Winter may have come early this year, but the closing days of the JISC Online Conference sparkled in the gloom.
The content
Anne Miller, an inventor and authority on innovation and creativity, opened up Theme 2 of the conference with advice on ‘How to get your innovations adopted – and change the world’. Delegates continued to explore the tension between innovation and resistance throughout the subsequent sessions which included mobile technologies, OER and ways of sustaining curriculum innovation.
Miller proposed 4 stages through which an innovation passes before acceptance. To succeed, innovators must recognise that challenging ideas will be subject to controlling mechanisms at the first three stages. A variety of engaging tips and tricks were offered to help an idea on to the embedded stage, generating discussions threads of exceptional quality.
Graham Brown-Martin’s session on mobile technologies struck a more challenging note. Educational technologies such as interactive whiteboards and desktop computers, he claimed, have done little to improve the standard of learning. The session polarised responses. Depending on their experiences and predilections, delegates valued the shift towards learner-managed learning taking place on learner-owned devices but also queried the appropriateness and inclusivity of such an approach in formal education:
‘How do mobile devices and apps support the values of tertiary education, which include challenge, criticism and disruption of accepted norms, but which also include equality of opportunity, cultural sensitivity, evidence and method?’ (Helen Beetham)
The conference closed with a keynote by Elliott Masie, head of the MASIE Center, a US think tank on cultural change. Arguing for reorganising rather than demolishing the status quo, Elliott proposed that a change in the locus of control should not mean an abrogation of responsibility on the part of educators, whose role necessarily includes setting and assessing standards.
Technology is a tool with which to achieve change, Masie argued, so we should be careful of falling so much in love with any particular technology that we do not see what its real affordances are. Thom Cochrane from Unitec, New Zealand in describing technology in an earlier session as a catalyst rather than a blueprint for change expressed a similar point – perhaps the consensus view in these wide-ranging debates:
‘The goal is changing and enhancing the learning experience – the technology is a catalyst that can be leveraged by lecturers modeling the pedagogical use of these tools and making informed decisions as to what tools to recommend and explore.’ (Thom Cochrane)
The experience
For the first time, all sessions at Innovating e-Learning 2010 took place in Elluminate to provide a ‘live’ conference experience alongside asynchronous discussions. Delegates enjoyed the variety this offered: ‘Personally I am really enjoying the choice that this online conference is giving me … the choice to watch live or view later … the choice to read the chat, join in or ignore (I like the fact that is it there though because it makes me feel as though I am in the same ‘room’ others) … the choice to carry on the discussion after the session … or not.’ (Helen Hodges RSC Wales)

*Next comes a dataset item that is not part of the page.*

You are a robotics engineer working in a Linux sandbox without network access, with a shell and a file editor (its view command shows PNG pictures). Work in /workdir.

There was also a sense that the nature of conferencing was being redrawn: ‘What is brilliant (in my mind) about this type of conference is the way in which multi-channel discussions can take place. The pre-reading, the live event and the post live event discussions. In some regards, the live event, instead of being the main draw has been a “conversation starter”. (Mark Russell, University of Hertfordshire)
Innovating e-Learning 2010 remains open for reading for registered delegates until 31st December, after which the recordings of the live sessions and all presentations will be available from the JISC website.